Eye For Film >> Movies >> Lethal Weapon (1987) Film Review
Lethal Weapon
Reviewed by: Stephen Carty
Before it became an increasingly-cartoony, although still decent, action series, the Lethal Weapon franchise started off brilliantly. From director Dick ‘Superman’ Donner (who’d helm all four instalments) and screenwriter Shane ‘Predator’ Black (who, tellingly, left after the second), it manages a better balance of emotion, humour and action than the progressively more explosion-orientated follow-ups.
Having had suicidal tendencies ever since the death of his wife, grief-stricken cop Martin Riggs (Mel Gibson) is paired with older, by-the-book Sergeant Roger Murtaugh (Danny Glover), who is close to retirement.

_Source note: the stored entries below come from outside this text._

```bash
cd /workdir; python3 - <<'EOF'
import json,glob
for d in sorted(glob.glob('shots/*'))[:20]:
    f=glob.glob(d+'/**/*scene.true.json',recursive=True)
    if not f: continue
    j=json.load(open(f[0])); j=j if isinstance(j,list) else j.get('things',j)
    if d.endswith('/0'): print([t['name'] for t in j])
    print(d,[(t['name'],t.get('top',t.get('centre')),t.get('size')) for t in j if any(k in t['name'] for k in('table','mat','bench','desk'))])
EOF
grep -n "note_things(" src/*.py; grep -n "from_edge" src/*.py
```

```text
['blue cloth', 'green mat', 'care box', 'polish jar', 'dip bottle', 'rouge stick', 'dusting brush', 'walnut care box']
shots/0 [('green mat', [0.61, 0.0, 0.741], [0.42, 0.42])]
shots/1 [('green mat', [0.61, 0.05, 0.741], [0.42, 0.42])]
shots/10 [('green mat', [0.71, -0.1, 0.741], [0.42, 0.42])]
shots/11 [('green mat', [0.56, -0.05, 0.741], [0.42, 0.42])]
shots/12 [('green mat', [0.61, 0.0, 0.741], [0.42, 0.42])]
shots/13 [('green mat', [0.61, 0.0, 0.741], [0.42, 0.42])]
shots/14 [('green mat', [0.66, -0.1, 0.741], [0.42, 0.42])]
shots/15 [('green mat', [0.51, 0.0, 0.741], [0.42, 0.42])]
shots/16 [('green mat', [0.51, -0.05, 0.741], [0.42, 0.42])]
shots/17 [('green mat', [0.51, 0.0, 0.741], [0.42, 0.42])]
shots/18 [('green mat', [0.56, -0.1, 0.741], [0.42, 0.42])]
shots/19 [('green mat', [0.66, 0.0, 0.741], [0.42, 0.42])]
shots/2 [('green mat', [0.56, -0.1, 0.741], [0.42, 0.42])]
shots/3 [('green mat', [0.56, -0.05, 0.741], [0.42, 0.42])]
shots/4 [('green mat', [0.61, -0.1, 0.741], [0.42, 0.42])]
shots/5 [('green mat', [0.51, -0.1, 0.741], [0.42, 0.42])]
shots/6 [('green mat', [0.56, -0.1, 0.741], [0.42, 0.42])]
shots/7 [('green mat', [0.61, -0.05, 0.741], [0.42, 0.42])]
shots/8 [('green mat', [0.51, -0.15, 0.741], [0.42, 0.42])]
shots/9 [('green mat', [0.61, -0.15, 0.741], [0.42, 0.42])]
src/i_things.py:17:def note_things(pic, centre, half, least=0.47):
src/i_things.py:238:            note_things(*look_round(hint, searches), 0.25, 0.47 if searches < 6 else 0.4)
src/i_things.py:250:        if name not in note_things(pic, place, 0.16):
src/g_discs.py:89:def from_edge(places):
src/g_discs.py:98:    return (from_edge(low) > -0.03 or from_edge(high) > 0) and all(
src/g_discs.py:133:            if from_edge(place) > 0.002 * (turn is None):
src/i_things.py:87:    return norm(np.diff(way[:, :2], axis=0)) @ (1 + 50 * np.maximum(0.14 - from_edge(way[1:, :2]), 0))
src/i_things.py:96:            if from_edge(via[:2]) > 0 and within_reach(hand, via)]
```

While, at first, Roger is anxious that Riggs crazy methods will get him killed, a friendship develops as they start working a murder case which isn’t as simple as it first appears.
It’s the substance which makes this first instalment the cream of the Lethal crop. Sure, Uncle Dick carries on the emotional threads in the later movies and there were some excellent scenes peppered throughout, but they are never as personal or important story-wise as here. Riggs breaking his TV in a fit of rage, then later consumed with loss on the brink of shooting himself… it's powerful stuff that we don’t usually see in the genre. While instalments 2 to 4 were enjoyable setpiece-heavy actioners, where the cop-case was front and centre, here it’s our character’s personal journeys that drive the narrative.
And yet, while Donner’s original is undoubtedly the most serious of the four, it remains both fun and humorous. The banter is often contagious, there are some great one-liners (“Let’s do what one shepherd said to the other shepherd, let’s get the flock out of here”) and there’s the biggest mobile phone you’ll see on screen. Of course, there’s also plenty of action. Truthfully, it all feels a bit too much towards the end, but the scenes when Mel’s suicidal copper confronts a sniper and takes a high jump offer plenty of danger and tension.
Best of all, though, is the chemistry-oozing camaraderie our new partners share. On one side you’ve got the black, rule-abiding family man, on the other you’ve got the white loner who defines the terms ‘loose-cannon’. In any other movie, Glover would walk away with it, but truthfully Lethal Weapon is Gibson’s party. All wide-eyed insanity, flaring nostrils and twitching movements, Gibson’s got intensity on tap, balancing internal grief with edgy energy and natural comic timing for the performance of his career.
More serious, but just as funny and full of action, Lethal Weapon is easily the best of the series.